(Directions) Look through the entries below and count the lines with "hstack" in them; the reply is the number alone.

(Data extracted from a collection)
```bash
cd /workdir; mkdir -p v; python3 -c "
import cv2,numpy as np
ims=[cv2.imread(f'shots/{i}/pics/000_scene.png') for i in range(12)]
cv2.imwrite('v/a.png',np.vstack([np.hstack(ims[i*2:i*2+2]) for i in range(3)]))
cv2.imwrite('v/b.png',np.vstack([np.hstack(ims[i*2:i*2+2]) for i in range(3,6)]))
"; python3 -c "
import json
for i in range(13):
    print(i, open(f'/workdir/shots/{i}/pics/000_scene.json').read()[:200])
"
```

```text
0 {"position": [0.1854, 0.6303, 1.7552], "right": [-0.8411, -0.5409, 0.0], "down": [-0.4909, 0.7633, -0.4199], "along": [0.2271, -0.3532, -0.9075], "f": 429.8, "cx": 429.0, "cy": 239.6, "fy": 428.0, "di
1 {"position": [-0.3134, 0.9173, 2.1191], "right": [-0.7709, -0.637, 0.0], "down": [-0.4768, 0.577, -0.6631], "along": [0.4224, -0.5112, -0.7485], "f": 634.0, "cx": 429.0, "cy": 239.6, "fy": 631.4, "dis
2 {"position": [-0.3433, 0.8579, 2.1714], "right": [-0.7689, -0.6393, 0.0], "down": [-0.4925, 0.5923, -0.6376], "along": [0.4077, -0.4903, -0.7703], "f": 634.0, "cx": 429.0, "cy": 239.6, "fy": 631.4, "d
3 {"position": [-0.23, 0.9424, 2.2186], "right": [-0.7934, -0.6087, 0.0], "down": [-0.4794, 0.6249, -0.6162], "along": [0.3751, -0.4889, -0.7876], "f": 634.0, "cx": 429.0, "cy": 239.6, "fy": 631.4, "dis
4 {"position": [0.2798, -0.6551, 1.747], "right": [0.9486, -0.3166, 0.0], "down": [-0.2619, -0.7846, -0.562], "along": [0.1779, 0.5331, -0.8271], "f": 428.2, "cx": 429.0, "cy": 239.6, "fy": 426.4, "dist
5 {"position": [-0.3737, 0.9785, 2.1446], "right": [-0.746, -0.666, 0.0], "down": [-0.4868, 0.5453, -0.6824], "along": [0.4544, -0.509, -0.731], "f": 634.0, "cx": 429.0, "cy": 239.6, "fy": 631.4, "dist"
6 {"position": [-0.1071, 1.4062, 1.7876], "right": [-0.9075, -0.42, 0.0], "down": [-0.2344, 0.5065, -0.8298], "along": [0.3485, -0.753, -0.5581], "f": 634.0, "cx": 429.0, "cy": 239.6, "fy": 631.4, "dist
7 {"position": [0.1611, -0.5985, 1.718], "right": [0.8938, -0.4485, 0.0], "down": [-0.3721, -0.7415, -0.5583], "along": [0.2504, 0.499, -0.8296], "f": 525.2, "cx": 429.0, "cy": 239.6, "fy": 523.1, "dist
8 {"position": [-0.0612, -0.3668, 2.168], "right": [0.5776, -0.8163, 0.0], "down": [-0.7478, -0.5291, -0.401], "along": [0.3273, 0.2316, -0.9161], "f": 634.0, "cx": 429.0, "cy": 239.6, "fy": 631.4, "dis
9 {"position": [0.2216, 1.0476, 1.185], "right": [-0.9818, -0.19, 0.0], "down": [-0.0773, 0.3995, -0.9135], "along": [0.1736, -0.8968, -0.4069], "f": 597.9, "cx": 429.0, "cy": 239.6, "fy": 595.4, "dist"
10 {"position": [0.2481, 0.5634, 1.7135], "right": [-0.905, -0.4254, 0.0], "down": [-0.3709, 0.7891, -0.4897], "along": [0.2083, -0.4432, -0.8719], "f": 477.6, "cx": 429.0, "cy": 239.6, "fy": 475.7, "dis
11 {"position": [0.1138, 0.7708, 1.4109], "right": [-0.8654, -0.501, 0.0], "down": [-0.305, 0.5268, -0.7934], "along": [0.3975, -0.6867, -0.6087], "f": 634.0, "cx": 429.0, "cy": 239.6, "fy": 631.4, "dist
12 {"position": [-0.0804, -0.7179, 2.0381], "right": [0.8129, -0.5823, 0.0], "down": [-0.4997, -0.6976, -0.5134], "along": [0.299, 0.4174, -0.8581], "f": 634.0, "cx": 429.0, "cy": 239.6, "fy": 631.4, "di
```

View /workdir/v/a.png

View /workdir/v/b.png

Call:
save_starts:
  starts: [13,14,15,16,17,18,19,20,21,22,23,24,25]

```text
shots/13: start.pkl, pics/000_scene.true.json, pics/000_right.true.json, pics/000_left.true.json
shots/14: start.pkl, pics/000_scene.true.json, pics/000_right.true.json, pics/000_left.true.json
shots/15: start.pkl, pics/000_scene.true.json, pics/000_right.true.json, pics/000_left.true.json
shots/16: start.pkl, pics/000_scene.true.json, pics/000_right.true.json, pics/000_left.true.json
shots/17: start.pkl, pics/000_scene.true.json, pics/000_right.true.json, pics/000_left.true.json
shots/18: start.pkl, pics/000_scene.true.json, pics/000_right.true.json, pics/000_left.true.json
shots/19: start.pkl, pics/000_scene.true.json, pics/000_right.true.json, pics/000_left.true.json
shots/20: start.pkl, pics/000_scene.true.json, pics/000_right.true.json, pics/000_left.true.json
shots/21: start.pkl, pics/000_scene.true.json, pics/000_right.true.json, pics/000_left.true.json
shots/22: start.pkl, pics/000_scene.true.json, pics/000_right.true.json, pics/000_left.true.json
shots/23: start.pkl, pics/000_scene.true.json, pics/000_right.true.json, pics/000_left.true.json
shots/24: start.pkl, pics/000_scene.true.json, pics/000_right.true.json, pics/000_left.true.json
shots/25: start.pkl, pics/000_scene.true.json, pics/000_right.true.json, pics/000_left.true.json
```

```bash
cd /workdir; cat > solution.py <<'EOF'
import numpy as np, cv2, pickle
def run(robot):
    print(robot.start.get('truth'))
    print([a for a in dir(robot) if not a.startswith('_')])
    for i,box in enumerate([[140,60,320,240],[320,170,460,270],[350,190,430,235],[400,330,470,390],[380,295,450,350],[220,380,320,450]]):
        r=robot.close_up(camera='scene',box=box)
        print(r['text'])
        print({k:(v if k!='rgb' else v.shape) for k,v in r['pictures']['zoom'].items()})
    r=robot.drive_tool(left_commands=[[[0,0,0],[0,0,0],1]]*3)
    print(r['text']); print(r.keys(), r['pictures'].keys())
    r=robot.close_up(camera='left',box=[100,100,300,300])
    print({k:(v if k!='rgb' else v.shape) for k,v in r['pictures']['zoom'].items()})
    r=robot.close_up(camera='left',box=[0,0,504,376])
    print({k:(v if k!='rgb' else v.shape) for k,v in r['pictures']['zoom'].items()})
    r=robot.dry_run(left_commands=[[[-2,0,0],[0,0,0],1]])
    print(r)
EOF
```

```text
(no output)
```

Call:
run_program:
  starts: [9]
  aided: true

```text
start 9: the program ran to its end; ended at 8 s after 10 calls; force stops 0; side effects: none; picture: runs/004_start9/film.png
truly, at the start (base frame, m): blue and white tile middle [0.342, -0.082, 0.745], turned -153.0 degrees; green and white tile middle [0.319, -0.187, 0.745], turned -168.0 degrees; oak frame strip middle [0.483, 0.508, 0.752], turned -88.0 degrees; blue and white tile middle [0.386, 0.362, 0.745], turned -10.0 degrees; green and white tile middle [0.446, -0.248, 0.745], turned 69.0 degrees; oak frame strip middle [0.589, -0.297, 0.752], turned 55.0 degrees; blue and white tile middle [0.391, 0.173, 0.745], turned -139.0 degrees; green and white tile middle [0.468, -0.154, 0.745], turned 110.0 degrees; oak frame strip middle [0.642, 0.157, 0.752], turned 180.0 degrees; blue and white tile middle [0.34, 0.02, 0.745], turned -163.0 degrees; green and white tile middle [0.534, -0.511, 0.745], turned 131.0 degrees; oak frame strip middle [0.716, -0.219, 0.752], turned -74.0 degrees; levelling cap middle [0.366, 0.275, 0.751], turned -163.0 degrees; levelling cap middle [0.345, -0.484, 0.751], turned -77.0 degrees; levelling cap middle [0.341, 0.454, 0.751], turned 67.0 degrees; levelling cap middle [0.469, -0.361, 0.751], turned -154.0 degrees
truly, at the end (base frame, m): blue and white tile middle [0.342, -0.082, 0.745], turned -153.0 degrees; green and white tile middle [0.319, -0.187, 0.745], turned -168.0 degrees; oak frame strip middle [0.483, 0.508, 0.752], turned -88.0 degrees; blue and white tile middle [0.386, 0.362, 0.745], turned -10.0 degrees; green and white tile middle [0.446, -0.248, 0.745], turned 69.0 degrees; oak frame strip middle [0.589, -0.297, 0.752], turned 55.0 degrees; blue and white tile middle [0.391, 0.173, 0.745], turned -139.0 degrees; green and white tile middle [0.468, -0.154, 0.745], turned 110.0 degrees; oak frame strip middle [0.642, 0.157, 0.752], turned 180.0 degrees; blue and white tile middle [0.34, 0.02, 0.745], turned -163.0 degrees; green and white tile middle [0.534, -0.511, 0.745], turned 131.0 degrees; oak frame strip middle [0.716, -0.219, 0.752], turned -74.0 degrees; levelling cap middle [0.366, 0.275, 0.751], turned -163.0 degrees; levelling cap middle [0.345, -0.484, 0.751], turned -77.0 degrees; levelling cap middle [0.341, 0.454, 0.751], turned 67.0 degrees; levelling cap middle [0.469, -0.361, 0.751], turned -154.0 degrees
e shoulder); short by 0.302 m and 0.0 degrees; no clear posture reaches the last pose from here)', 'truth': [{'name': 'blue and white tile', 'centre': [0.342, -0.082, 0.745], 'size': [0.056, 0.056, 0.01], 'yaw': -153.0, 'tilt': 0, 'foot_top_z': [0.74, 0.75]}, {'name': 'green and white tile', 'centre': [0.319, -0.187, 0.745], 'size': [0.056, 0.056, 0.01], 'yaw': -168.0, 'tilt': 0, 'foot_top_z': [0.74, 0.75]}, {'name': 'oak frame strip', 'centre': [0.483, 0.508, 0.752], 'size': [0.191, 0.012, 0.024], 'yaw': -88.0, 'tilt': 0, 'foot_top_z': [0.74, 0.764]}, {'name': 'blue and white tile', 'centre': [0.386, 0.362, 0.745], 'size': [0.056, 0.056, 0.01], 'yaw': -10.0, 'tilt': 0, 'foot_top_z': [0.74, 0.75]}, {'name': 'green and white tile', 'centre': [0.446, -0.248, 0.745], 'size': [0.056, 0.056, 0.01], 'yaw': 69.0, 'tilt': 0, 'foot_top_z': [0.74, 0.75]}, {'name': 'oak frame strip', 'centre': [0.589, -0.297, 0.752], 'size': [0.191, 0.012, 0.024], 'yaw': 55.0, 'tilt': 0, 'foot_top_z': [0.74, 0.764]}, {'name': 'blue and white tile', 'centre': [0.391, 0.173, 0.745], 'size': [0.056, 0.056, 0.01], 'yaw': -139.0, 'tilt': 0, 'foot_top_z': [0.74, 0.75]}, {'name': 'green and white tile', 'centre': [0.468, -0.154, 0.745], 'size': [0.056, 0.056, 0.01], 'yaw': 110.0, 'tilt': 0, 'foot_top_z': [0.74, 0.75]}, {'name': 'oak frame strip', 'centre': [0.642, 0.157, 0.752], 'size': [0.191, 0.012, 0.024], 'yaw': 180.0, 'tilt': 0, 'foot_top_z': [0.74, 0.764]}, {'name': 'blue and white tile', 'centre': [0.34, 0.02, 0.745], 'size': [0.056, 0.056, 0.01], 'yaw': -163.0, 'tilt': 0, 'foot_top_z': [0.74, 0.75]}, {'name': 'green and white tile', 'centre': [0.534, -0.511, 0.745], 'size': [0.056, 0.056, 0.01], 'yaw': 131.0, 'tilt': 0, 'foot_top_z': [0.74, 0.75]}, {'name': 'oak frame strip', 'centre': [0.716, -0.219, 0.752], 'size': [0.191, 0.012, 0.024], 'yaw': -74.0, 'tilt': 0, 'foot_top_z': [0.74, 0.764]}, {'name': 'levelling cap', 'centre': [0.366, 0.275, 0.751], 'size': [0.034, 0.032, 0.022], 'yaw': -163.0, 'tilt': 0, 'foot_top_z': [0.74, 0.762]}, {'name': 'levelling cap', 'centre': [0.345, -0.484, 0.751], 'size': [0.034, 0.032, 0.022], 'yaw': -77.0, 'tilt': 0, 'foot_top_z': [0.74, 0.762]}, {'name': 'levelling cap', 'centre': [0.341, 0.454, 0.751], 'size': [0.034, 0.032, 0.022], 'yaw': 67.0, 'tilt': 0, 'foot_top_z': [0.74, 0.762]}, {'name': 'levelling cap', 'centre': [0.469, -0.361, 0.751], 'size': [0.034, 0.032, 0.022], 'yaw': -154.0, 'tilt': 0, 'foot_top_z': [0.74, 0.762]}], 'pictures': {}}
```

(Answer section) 2